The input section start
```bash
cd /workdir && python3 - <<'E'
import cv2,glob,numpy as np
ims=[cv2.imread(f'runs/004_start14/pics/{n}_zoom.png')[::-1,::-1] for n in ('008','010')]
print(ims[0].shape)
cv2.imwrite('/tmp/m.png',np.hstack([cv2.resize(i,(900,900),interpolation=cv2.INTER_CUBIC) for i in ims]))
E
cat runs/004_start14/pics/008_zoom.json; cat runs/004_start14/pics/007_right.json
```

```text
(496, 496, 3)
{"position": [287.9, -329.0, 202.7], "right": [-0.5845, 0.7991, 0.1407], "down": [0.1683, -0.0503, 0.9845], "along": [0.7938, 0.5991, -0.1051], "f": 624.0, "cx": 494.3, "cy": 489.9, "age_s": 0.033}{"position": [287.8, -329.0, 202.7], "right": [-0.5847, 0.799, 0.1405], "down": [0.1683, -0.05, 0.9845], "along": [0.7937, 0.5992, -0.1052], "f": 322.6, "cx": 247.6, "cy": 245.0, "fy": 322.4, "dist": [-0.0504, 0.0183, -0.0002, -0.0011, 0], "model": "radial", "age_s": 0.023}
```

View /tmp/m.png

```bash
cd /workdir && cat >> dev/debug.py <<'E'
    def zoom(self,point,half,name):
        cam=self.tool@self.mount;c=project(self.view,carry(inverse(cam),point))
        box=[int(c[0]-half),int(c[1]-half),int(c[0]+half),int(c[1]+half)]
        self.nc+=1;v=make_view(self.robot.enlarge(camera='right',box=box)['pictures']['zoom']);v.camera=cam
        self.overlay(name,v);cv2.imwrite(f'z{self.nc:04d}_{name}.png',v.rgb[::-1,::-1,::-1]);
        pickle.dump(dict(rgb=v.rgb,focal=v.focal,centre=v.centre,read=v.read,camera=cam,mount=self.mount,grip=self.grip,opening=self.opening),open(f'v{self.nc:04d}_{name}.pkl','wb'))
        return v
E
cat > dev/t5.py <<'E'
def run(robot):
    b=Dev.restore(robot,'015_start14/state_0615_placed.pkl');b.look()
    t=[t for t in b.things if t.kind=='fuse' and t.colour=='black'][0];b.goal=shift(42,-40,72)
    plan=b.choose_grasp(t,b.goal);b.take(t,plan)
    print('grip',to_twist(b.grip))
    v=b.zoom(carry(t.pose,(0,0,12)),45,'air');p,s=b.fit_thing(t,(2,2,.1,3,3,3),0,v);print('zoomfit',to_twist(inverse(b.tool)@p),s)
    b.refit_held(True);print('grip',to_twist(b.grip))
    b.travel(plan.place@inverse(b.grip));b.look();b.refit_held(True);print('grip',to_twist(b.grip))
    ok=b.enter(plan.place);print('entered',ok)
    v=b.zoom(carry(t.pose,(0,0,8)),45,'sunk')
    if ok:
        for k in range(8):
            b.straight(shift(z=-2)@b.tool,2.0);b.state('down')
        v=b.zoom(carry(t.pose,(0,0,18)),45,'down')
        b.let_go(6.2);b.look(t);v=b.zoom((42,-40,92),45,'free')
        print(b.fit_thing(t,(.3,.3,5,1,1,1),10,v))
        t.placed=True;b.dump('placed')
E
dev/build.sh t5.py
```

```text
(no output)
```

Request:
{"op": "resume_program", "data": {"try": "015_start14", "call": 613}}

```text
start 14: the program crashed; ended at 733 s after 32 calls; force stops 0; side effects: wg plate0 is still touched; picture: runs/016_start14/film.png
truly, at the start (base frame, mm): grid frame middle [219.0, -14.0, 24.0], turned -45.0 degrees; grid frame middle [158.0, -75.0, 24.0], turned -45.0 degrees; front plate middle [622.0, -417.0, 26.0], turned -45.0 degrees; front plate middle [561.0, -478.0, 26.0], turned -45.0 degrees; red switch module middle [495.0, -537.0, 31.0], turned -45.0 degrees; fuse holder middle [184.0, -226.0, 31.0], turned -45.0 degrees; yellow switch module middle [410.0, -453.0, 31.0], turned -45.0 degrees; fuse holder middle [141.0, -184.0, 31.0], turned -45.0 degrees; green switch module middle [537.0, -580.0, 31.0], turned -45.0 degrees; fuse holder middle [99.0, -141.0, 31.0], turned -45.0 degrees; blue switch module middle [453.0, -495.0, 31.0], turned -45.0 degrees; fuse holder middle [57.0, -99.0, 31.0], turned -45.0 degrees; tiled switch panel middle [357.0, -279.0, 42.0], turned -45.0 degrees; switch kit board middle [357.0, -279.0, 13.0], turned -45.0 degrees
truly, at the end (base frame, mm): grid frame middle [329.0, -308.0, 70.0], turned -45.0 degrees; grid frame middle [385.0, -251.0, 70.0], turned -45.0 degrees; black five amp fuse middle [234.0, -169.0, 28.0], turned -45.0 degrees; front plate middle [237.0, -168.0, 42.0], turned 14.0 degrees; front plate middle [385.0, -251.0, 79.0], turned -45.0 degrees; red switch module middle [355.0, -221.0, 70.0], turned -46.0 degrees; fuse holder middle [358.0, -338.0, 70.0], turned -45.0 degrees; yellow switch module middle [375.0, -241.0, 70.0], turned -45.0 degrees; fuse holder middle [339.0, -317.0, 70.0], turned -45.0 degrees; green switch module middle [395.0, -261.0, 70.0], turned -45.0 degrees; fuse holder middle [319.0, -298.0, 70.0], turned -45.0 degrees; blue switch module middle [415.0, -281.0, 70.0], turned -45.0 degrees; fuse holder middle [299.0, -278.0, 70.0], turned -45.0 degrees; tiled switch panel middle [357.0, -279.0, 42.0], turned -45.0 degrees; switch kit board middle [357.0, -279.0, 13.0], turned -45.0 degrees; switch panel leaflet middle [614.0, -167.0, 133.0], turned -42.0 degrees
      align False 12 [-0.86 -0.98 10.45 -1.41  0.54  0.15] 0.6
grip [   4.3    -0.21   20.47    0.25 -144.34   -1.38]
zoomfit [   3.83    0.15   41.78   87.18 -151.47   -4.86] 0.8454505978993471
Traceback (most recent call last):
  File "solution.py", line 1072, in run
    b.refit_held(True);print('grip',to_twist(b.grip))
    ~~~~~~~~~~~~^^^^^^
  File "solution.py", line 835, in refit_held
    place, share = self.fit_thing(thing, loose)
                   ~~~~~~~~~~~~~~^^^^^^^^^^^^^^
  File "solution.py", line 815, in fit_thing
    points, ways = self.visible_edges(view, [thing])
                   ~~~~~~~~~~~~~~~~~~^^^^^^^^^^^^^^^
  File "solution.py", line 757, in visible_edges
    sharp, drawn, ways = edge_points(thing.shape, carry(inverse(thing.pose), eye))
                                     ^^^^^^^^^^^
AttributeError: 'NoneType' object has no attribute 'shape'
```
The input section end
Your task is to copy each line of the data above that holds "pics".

ims=[cv2.imread(f'runs/004_start14/pics/{n}_zoom.png')[::-1,::-1] for n in ('008','010')]
cat runs/004_start14/pics/008_zoom.json; cat runs/004_start14/pics/007_right.json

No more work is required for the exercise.